Je suis sidéré en lisant des sondages, je vois qu'il y a 90% de catholiques, mais seulement 5% de pratiquants et parmi eux un bon nombre qui ne croient pas à la résurrection. Dans ce cas-là, nous n'avons plus rien à espérer. Si nous ne croyons pas que notre âme et notre corps seront rendus à leur beauté pre­mière, à retrouver ce paradis perdu, cette ressem­blance de Dieu qu'étaient Adam et Eve, si nous ne croyons pas cela notre espérance est vaine. Nous n'avons plus rien à annoncer.

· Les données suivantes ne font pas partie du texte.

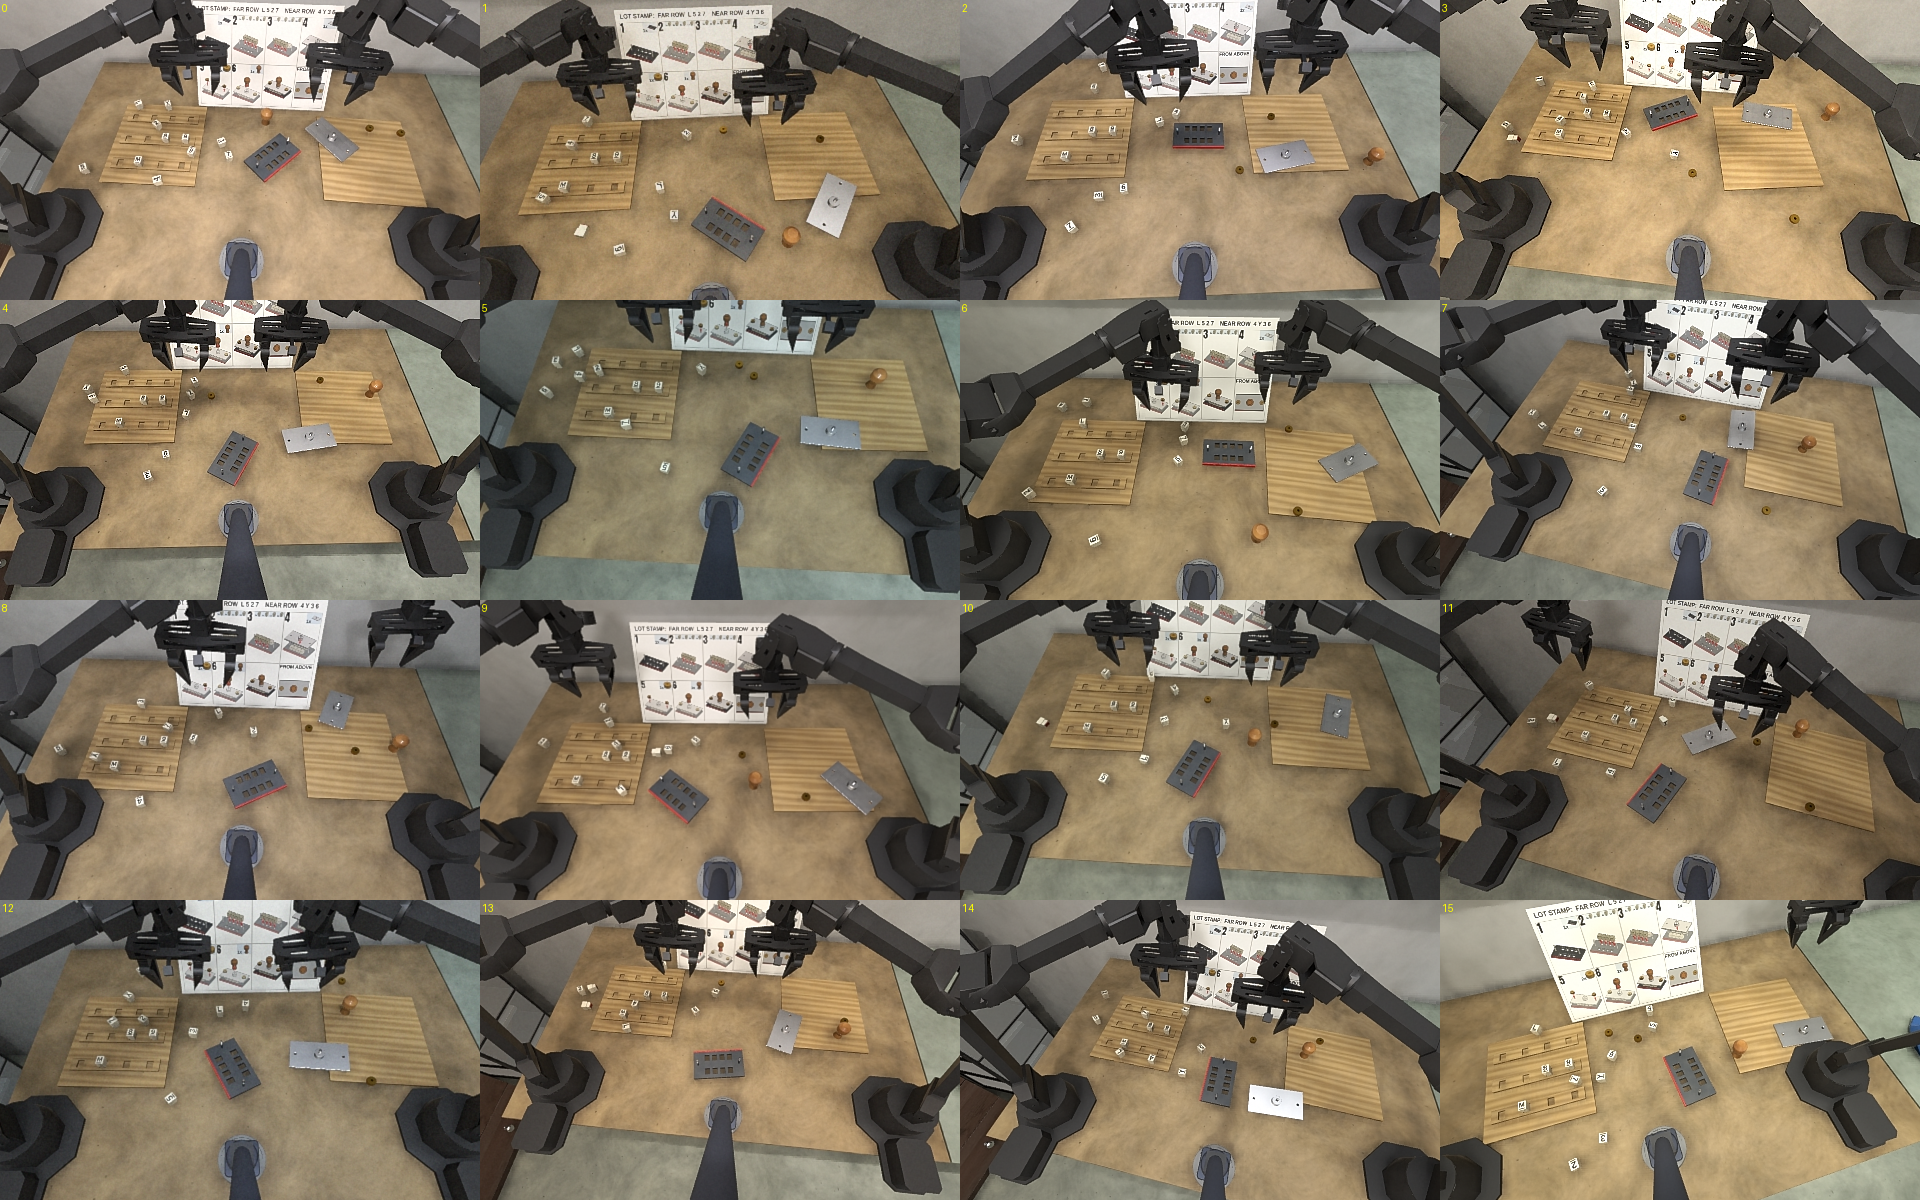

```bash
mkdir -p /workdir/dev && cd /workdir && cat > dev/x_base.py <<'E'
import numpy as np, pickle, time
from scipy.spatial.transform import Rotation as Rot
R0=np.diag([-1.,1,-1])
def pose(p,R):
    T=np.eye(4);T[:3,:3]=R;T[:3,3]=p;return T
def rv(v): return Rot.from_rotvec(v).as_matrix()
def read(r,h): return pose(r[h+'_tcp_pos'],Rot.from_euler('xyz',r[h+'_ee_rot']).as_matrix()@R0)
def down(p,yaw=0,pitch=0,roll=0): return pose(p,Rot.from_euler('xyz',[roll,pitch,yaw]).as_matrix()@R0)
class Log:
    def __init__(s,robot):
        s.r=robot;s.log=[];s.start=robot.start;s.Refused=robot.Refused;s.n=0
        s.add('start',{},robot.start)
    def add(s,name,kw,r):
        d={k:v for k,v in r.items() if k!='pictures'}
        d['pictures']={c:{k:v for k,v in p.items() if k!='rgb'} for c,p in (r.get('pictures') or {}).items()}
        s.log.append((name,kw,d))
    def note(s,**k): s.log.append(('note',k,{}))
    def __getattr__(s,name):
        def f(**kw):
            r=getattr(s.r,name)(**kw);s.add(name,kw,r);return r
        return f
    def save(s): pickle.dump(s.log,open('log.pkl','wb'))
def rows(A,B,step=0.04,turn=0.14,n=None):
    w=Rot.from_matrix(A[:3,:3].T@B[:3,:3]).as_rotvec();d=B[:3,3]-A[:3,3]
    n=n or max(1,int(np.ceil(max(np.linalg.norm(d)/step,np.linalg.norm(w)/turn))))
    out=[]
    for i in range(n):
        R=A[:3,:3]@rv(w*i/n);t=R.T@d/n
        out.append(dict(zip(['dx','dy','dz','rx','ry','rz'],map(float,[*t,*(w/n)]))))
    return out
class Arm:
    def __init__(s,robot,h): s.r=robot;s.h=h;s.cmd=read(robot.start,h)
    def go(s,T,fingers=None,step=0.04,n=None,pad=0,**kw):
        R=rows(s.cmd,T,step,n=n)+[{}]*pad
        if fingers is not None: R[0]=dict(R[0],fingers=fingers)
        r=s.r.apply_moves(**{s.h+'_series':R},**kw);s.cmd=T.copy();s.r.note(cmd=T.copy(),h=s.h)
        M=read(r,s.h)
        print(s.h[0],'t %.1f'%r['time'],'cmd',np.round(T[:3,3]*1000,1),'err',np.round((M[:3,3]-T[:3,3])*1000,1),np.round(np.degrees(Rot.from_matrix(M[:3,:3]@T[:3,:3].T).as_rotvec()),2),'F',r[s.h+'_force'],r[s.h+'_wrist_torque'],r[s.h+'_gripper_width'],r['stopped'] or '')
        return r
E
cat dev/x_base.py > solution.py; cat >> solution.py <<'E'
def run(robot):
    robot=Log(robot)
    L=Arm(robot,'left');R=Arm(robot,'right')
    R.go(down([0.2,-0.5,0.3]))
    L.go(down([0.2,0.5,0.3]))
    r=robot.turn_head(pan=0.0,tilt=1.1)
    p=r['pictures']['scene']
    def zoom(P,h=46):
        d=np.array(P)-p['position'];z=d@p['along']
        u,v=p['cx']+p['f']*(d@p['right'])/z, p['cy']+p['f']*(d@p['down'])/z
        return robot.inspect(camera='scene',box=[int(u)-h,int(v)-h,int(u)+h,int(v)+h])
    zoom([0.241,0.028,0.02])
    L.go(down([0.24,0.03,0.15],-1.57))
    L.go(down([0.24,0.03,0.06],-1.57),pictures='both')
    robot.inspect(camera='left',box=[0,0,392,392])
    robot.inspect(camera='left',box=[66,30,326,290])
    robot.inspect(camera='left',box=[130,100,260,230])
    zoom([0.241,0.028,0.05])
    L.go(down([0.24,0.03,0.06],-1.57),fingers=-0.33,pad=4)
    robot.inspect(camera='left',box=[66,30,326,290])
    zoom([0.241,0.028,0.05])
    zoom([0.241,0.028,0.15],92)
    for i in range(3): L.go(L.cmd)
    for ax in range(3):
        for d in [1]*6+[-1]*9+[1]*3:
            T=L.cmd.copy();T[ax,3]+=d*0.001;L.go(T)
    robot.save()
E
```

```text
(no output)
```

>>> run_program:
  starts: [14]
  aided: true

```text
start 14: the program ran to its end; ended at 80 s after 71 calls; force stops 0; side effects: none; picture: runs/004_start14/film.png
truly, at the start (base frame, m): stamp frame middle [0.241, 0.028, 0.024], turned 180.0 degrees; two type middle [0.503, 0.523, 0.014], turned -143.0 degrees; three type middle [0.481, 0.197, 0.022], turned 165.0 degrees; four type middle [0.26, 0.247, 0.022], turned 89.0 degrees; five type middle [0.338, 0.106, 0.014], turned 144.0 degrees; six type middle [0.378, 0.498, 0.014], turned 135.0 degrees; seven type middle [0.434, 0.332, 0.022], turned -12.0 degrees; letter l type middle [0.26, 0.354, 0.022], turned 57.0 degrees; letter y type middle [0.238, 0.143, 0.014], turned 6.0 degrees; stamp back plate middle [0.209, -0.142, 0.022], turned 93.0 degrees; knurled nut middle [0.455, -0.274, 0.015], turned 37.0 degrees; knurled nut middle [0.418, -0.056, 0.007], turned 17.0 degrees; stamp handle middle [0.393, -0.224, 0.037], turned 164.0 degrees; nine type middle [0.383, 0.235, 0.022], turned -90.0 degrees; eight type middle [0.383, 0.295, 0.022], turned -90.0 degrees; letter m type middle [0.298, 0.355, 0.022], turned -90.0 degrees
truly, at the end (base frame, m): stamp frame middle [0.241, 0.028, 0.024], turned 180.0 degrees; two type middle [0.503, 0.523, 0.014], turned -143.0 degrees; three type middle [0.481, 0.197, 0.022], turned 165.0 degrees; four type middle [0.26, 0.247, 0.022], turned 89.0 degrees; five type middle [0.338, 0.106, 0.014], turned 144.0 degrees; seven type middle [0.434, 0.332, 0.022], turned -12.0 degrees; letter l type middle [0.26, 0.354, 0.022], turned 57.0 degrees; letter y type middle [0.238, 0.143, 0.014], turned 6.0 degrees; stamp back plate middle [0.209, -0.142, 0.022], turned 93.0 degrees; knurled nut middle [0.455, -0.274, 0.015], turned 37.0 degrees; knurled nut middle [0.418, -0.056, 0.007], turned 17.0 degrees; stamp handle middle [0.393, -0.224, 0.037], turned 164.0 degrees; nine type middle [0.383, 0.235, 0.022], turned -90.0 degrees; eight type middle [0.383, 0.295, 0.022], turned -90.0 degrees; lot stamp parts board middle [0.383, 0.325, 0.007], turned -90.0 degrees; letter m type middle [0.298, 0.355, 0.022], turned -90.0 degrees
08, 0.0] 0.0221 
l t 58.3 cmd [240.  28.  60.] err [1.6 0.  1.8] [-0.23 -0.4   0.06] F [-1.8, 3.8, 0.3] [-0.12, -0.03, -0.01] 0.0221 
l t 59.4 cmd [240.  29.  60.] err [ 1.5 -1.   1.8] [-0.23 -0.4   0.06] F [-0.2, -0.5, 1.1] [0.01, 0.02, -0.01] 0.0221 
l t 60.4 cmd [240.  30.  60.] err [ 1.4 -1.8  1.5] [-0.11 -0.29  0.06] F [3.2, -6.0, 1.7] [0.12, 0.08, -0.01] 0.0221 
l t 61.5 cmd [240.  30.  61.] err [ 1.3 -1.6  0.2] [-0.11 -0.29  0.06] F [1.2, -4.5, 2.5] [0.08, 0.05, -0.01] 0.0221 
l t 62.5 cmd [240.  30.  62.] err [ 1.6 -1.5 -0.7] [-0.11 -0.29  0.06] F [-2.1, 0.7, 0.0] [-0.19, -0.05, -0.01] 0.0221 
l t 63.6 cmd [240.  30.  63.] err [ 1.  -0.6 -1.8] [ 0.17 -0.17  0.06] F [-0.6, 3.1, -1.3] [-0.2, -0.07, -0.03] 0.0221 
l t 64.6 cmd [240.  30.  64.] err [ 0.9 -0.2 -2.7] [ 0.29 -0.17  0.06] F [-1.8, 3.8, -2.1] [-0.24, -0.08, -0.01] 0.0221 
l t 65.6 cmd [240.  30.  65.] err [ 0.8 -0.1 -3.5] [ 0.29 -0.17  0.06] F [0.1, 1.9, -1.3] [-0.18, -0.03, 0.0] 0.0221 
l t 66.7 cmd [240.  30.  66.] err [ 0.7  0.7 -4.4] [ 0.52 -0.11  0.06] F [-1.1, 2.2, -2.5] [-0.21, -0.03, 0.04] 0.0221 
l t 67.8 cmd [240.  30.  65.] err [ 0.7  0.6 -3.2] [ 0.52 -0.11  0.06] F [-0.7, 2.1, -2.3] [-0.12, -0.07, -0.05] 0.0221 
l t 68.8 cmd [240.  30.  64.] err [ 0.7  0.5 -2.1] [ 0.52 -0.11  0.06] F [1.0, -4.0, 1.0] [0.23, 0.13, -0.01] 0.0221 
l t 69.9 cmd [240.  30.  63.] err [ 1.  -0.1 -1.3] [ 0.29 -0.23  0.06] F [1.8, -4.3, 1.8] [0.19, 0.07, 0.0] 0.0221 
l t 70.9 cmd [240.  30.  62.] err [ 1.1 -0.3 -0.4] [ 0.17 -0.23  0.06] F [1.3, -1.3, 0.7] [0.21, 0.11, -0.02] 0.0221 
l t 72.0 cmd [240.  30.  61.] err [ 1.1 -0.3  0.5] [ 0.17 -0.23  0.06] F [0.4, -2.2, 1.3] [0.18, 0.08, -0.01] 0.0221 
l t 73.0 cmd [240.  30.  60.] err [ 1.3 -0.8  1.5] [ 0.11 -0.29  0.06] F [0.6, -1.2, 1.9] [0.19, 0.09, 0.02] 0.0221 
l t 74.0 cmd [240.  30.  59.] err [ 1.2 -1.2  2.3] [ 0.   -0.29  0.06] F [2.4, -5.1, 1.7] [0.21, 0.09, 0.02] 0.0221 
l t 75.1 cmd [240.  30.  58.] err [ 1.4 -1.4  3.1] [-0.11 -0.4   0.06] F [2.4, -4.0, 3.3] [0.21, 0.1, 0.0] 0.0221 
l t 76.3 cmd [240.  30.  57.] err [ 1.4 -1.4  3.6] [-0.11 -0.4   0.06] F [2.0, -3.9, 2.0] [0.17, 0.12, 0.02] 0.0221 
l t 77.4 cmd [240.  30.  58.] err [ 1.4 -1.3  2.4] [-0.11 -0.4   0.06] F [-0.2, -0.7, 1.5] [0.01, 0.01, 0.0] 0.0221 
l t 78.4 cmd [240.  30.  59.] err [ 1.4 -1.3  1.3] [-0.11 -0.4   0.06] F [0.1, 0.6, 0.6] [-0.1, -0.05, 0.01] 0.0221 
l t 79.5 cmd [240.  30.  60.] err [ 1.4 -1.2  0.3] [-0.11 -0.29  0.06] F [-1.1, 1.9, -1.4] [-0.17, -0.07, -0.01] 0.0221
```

Et c'est pour cela qu'il n'y a pas, dans l'Église, de demi-mesure. On reproche à l'Église de s'occuper de choses qui ne la regardent pas. On préférerait qu'elle s'occupe simplement de spiritualité ou d'an­noncer son message. Et quand elle dit : le bonheur, c'est cela, c'est d'être auprès de Dieu et pour cela il y a des moyens qu'on appelle la morale, alors on frémit. Quand elle parle de sexualité, on ne veut plus l'enten­dre. Et pourtant, si elle a à cœur d'annoncer un tel message, une telle morale, c'est tout simplement parce qu'elle garde au cœur et devant ses yeux ce message de la résurrection qui affirme que ce sont nos corps qui ressusciteront. Non pas des corps qui après des purifications successives ou des réincarnations se­raient devenus aptes à aller vers Dieu.

Non, c'est notre corps, le lieu vivant de notre personne, le reflet de notre âme, notre corps qui de­vient le lieu de l'alliance avec Dieu, c'est ce corps-là qui est appelé à la résurrection. C'est pourquoi, dans l'Église, on s'intéresse au corps, on s'intéresse à l'hu­manité, car tout ce qui est corps est beau en tant que reflet de la beauté de Dieu, du Fils le plus beau des enfants des hommes qui nous a appelés à accueillir le don de sa vie, à respecter notre corps afin que nous puissions vivre de la résurrection qui doit transformer notre corps en la figure resplendissante d'enfants de Dieu, d'enfants de lumière.

C'est ce que nous vivons aujourd'hui dans le mystère de l'Assomption. Marie monte au ciel en son corps et en son âme. Elle est préservée de la corrup­tion. Elle monte avec toute sa personne près de Dieu pour être accueillie dans le sein de la Trinité, elle qui a accueilli le Fils de Dieu dans la pureté de sa chair.

Nous aussi et surtout Charline qui va être baptisée, qui va être plongée dans la mort et la résur­rection du Christ, est appelée en ce qu'elle a en elle de plus intime, à vivre cette union, ce sacrement de Dieu dans l'amour éternel qui resplendit sur la face de Ma­rie, et donc sur cette femme de l'Apocalypse qui est l'Église, vivant de la vie de Dieu, de sa résurrection.